I note on the site of CMR that the priest in the Diocese of Nashville, Fr. Joseph Breen, who posted a video some time ago containing his own dissident statements.

The diocesan bishop, H.E. David Choby, gave Fr. Breen an opportunity to correct his statements.  Fr. Breen decided to accept that opportunity in a positive way.

Now I found also on CMR that Fr.

Here is the official statement by the Diocese of Nashville with my emphases and comments:

    Father Breen retracts statements, apologizes

    In letters to Pope Benedict XVI and to St. Edward Parish, Father Joe Pat Breen has retracted and apologized for statements made in an internet video and subsequent media interviews that Catholics are not obligated to follow teachings of the Catholic Church as defined by the pope and bishops. In addition, he has agreed to no longer voice his private concerns publically or in the media as required by a document presented to him by Bishop Edward Kmiec [back in] in 1993.  [This was not a new problem.]
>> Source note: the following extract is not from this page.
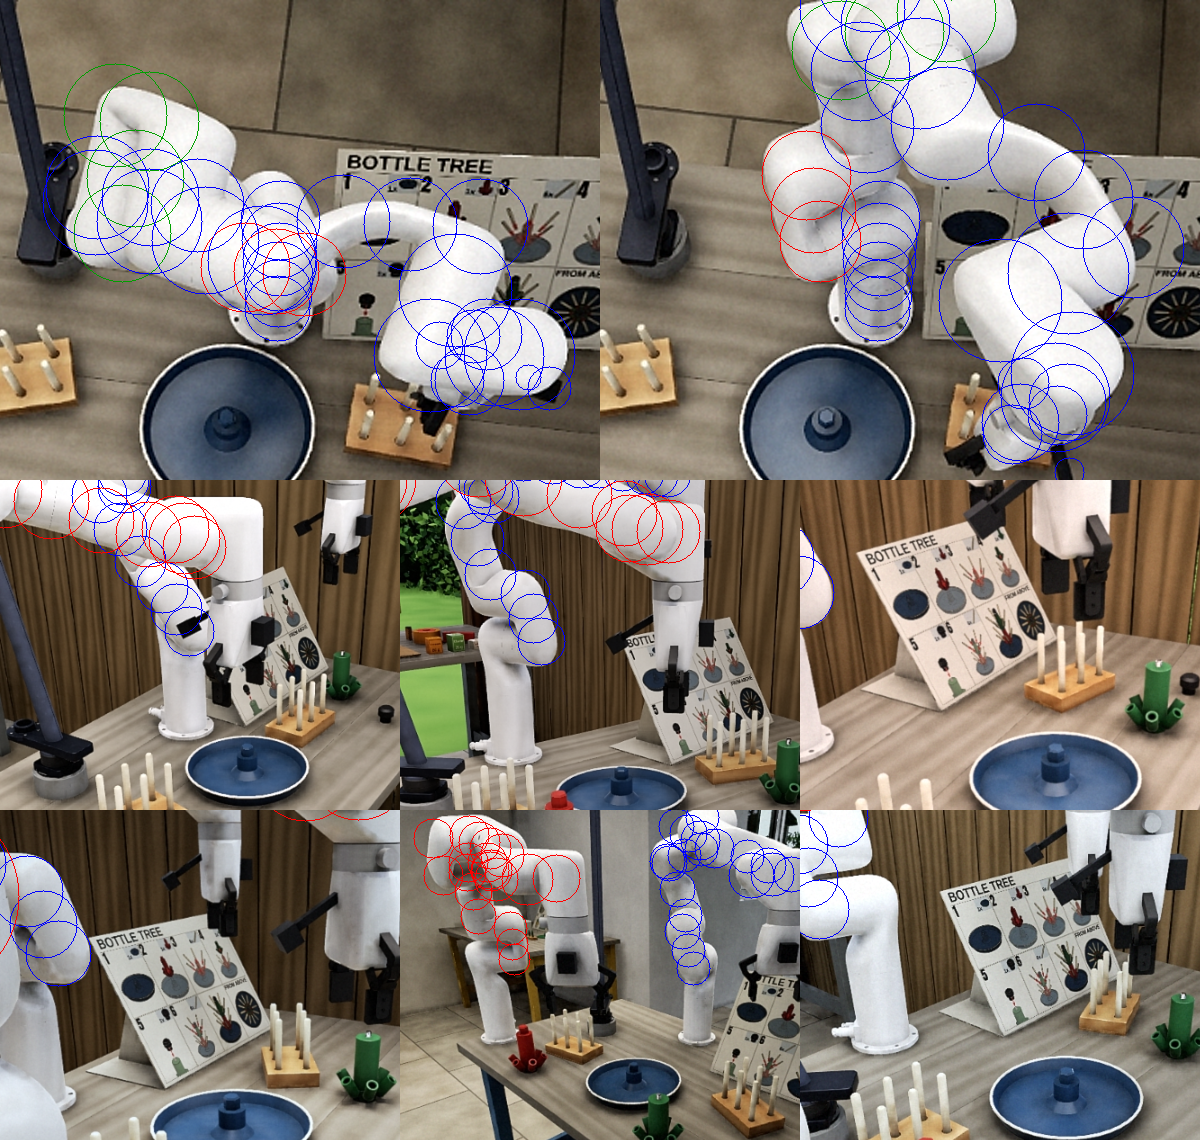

    The letter to the parish also indicated that he expects to continue as pastor of St. Edward Parish until Dec. 31, 2011.

    Father Breen has shared the content of those letters with Bishop David Choby and the letter to the parish will be distributed in the next few days.

    Bishop Choby offered Father Breen the choice of retracting and apologizing for his statements or face the process set forth for the removal of a pastor under canon law when a ministry becomes harmful or ineffective[A canonical process.]

    The offer came during a meeting on Aug. 19, a little more than two weeks after a video interview with Father Breen posted on the St. Edward Parish website received worldwide attention. It was the bishop’s second meeting with Father Breen about his statements contradicting Church teaching. Bishop Choby asked Father Breen to remove the video from the parish site on Aug. 6. The video was removed but copies remain available on the internet and have been viewed more than 14,000 times[I would say that constitutes a potential for scandal.]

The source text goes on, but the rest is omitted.